You learn a few things of interest, mostly that you have normal feline motor skills when you let your instincts drive your body, but when you think too hard about what you’re meant to be doing with any particular muscle or body part, your motor skills regress to that of a human stuck in a cat’s body, which, you suppose, is only fair.

 

Learning this has meant a lot of failed attempts at jumping onto the hood of a car, though, and between the physical exertion, your earlier brush with danger, and the overwhelming panic that you keep having to fend off, the exhaustion eventually catches up with you and you find a tiny nook in the stairwell to curl up in that feels safe enough. Closing your eyes, you spare one last thought to wish desperately that if you go to sleep, you’ll wake up human in your own bed and this will all have been a long, terrible, weirdass dream.



--



The roar of an engine echoes off the cavernous concrete walls, stirring you from sleep.

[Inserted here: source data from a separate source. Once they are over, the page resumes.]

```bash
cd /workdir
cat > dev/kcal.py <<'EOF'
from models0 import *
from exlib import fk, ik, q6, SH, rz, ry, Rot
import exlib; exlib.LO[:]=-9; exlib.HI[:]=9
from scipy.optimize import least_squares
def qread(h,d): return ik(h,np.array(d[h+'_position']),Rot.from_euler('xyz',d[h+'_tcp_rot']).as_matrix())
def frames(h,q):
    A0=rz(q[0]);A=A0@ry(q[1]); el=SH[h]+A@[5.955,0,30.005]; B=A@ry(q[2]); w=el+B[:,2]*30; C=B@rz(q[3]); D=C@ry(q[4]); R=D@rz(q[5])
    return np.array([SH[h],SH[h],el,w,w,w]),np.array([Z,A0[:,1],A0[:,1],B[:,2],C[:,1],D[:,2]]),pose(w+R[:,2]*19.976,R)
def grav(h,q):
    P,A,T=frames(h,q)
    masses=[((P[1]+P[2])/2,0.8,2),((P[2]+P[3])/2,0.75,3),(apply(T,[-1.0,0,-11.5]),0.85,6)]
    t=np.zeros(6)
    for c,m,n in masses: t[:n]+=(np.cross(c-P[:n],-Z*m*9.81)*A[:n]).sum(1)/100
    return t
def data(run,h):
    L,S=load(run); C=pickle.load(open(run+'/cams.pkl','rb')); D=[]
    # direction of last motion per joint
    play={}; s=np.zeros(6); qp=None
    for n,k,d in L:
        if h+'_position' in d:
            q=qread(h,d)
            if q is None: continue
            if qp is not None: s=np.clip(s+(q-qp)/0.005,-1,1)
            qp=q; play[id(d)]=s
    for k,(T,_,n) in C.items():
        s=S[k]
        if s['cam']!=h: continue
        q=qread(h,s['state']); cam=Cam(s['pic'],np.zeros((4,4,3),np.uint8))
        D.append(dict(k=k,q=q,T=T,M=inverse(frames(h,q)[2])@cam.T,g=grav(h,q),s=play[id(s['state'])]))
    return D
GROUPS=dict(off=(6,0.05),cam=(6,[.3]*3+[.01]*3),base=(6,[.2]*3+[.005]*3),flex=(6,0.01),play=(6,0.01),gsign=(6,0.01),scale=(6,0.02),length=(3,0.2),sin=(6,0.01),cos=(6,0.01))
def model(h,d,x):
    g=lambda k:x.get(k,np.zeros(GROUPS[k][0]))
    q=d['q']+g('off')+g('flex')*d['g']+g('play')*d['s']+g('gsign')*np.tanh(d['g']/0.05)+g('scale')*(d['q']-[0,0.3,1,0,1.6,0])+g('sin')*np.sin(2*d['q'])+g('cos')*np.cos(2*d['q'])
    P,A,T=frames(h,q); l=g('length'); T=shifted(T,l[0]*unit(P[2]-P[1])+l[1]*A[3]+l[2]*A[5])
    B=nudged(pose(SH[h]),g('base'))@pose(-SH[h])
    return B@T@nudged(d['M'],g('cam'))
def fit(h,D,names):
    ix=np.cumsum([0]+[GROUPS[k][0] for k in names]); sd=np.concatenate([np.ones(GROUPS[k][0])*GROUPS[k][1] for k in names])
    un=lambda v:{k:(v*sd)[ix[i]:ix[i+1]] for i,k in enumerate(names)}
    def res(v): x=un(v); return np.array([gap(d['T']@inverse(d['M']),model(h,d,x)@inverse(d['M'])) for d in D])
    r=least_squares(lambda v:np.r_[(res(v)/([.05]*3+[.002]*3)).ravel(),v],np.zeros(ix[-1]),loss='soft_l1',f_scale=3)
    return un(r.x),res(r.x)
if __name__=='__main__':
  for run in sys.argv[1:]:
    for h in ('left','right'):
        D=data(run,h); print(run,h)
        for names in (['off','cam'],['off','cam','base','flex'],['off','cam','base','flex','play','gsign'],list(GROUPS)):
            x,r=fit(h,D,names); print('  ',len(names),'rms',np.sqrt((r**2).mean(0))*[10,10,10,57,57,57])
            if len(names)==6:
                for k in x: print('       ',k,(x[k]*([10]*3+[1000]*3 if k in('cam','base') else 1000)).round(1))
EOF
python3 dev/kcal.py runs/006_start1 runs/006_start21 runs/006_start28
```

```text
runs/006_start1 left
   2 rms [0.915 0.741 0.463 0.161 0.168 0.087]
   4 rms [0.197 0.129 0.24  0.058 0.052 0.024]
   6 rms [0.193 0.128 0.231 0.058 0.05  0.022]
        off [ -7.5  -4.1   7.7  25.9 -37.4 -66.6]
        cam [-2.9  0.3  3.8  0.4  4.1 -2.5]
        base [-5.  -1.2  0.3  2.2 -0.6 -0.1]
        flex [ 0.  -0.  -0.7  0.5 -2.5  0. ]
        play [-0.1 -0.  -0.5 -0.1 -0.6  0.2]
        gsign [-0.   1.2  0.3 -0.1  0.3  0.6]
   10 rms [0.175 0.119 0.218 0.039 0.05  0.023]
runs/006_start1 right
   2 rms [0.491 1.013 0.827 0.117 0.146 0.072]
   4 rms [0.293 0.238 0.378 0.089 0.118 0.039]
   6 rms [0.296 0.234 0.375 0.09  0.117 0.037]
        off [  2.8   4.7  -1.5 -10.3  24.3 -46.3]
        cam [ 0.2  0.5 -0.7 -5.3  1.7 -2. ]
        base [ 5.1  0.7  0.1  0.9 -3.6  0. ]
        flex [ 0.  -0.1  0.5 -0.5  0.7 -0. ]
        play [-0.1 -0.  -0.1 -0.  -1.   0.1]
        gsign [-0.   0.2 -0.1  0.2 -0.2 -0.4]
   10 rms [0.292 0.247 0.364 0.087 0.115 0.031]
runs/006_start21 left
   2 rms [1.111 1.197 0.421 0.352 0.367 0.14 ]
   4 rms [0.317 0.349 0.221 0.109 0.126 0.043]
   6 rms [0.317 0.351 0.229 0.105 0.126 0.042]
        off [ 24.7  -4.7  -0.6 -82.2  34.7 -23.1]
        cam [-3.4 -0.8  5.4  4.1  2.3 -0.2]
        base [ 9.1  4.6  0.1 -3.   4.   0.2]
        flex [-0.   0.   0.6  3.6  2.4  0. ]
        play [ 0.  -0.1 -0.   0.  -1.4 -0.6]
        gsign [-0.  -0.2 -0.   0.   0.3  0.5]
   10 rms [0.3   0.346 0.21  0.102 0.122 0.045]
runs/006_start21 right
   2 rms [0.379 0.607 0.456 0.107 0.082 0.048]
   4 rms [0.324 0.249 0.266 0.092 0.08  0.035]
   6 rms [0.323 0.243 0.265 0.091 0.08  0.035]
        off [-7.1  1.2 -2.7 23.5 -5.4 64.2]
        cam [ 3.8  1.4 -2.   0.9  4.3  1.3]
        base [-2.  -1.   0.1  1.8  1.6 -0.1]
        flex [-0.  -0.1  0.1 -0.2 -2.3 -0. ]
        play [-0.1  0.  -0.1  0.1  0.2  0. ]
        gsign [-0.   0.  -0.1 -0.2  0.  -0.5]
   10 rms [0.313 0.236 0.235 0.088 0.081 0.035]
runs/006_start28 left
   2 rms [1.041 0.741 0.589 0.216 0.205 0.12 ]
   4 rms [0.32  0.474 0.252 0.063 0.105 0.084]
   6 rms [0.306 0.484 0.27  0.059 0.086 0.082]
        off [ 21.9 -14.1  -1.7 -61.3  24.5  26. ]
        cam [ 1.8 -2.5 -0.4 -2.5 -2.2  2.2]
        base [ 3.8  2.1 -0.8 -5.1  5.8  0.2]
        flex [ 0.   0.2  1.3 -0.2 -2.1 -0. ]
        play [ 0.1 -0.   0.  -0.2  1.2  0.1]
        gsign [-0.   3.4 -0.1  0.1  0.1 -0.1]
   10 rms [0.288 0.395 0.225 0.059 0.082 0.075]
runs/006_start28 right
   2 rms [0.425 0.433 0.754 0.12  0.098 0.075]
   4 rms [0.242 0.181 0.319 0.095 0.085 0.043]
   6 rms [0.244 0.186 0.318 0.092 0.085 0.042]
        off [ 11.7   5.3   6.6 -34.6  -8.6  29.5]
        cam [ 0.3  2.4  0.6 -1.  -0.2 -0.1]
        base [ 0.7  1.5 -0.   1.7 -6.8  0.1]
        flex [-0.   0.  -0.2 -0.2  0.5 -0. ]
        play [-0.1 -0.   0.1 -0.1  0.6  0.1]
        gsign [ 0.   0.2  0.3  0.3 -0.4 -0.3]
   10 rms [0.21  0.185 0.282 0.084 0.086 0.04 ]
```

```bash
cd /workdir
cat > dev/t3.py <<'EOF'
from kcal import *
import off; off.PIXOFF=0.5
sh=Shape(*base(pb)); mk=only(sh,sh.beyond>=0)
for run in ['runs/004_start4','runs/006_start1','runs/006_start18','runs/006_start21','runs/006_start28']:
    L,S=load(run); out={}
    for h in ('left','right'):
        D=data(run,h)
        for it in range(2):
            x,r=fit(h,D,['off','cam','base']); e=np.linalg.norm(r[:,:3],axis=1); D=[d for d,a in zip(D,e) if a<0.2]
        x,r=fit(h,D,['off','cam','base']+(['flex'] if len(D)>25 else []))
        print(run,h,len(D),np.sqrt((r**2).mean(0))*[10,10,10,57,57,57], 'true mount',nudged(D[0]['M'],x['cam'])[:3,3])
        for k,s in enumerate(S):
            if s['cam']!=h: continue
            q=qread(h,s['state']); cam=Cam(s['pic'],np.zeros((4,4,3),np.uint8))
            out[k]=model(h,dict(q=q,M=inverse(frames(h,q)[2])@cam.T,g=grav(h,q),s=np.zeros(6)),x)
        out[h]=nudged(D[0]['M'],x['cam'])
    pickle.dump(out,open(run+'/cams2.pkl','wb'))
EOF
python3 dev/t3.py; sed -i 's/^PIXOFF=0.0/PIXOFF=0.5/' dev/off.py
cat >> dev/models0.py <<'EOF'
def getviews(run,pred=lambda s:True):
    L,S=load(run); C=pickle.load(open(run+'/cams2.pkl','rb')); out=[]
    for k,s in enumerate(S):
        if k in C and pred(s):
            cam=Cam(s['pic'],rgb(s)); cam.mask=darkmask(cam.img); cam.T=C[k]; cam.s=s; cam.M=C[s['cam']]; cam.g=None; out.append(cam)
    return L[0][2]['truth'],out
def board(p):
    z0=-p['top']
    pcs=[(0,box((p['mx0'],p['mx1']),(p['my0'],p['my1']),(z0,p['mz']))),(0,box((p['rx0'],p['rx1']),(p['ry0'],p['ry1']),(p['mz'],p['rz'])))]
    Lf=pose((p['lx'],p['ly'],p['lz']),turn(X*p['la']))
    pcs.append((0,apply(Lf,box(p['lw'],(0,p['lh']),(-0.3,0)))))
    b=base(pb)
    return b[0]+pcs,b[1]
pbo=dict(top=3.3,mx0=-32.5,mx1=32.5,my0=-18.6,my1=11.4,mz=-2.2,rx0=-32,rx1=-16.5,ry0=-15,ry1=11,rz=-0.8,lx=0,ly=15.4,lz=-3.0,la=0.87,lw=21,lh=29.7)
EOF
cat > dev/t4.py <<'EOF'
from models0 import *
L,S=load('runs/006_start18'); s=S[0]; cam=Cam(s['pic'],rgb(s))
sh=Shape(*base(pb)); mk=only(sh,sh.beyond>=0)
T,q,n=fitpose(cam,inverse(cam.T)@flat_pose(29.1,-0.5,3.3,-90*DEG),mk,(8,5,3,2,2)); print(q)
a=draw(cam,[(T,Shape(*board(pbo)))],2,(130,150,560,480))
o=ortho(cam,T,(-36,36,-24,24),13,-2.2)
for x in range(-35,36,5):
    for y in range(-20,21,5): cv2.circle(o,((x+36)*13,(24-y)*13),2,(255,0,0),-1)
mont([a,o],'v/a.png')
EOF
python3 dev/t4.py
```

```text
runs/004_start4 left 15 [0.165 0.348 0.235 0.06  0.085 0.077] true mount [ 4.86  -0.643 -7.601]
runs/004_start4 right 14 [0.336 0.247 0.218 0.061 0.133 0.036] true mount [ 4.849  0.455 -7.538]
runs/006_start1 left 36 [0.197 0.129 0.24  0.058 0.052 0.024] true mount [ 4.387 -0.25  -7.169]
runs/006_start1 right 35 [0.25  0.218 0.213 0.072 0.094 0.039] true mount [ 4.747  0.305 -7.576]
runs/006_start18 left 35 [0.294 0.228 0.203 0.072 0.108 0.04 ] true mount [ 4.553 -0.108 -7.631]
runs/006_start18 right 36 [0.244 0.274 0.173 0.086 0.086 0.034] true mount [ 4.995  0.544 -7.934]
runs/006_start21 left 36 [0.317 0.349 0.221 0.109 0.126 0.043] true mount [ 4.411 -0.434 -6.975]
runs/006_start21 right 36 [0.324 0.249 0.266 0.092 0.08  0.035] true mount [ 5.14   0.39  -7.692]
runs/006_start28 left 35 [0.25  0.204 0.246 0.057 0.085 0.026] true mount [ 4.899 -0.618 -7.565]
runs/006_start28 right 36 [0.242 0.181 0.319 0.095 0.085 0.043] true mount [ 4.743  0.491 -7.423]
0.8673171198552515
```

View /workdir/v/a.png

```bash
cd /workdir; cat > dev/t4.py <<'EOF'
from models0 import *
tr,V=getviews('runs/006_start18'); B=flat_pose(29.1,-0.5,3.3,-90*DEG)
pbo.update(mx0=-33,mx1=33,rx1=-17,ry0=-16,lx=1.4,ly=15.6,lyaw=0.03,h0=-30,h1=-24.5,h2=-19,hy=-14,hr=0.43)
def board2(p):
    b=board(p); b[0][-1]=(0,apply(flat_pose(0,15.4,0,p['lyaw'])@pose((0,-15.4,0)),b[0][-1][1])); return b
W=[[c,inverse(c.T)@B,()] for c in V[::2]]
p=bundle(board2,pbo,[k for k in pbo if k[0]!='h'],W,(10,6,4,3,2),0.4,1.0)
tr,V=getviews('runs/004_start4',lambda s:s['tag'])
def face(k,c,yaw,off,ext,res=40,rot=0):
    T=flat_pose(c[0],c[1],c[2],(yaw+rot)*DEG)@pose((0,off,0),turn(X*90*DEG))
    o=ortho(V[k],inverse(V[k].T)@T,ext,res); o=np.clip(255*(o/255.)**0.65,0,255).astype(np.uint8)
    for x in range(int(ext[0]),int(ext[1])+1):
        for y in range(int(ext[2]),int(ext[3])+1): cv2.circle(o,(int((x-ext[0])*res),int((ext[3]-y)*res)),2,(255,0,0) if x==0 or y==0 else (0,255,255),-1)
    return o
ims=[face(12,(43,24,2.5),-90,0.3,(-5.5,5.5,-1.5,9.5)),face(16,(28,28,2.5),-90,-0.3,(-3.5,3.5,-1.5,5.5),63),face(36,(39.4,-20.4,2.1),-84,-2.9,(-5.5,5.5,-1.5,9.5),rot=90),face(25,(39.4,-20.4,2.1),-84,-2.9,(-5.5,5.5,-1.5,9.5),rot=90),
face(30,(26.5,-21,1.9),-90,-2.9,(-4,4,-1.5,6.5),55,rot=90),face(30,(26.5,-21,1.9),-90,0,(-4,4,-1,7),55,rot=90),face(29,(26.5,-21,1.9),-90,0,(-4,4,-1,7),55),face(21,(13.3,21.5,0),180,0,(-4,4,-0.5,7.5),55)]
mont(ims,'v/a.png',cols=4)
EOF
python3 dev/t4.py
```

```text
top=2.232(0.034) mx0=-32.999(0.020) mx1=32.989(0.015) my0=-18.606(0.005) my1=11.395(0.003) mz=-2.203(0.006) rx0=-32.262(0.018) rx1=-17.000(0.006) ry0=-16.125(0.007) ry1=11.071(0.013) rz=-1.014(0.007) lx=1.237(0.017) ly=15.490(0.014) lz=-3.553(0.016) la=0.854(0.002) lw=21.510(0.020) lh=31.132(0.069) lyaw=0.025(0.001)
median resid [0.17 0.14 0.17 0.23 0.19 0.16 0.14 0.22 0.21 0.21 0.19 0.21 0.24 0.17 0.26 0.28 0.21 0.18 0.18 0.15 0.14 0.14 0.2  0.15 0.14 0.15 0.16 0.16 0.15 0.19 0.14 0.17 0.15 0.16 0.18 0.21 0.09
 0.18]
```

You stretch out one arm, splaying your fingers and crack your eyes open.

 

Still in the garage, then. And still a cat, you think, taking in the clawed paw extended out in front of you.

 

A car door slams shut, and you jump to your feet and cross the stairwell to peer around the corner towards the noise.

 

Several yards away, AD Skinner is rounding the back of his car and heading in your direction, briefcase in hand and eyes downcast. It must be morning already.

 

Relief hits you like a warm wave and you trot eagerly out toward him, meowing insistently.

 

His eyes shoot up at the noise and meet yours, and he stops in his tracks.

 

“Meow! Mrow!”

 

Before you really notice what you’re doing, you’ve made it to his legs and unthinkingly push yourself up against his shin.

 

“Mrow…”

 

AD Skinner looks down at you with apprehension, looks up and sighs, as if seeking an explanation, and then looks back down to you.

 

“Meow,” you insist.

 

“Just a stray, Walt,” he mutters to himself and keeps walking.

 

“Meooow!” you wail and trail after him. He glances down at you and his brow furrows but he doesn’t slow. You have to rush to keep up with his strides but you pace him and continue to implore him with the most persuasive meows you can manage.

 

When the two of you have reached the FBI building proper and you still haven’t let up, he turns to face you and lets out another long-suffering sigh.

 

“I’m going to regret this,” he tells himself and reaches down to scoop you up into his arms.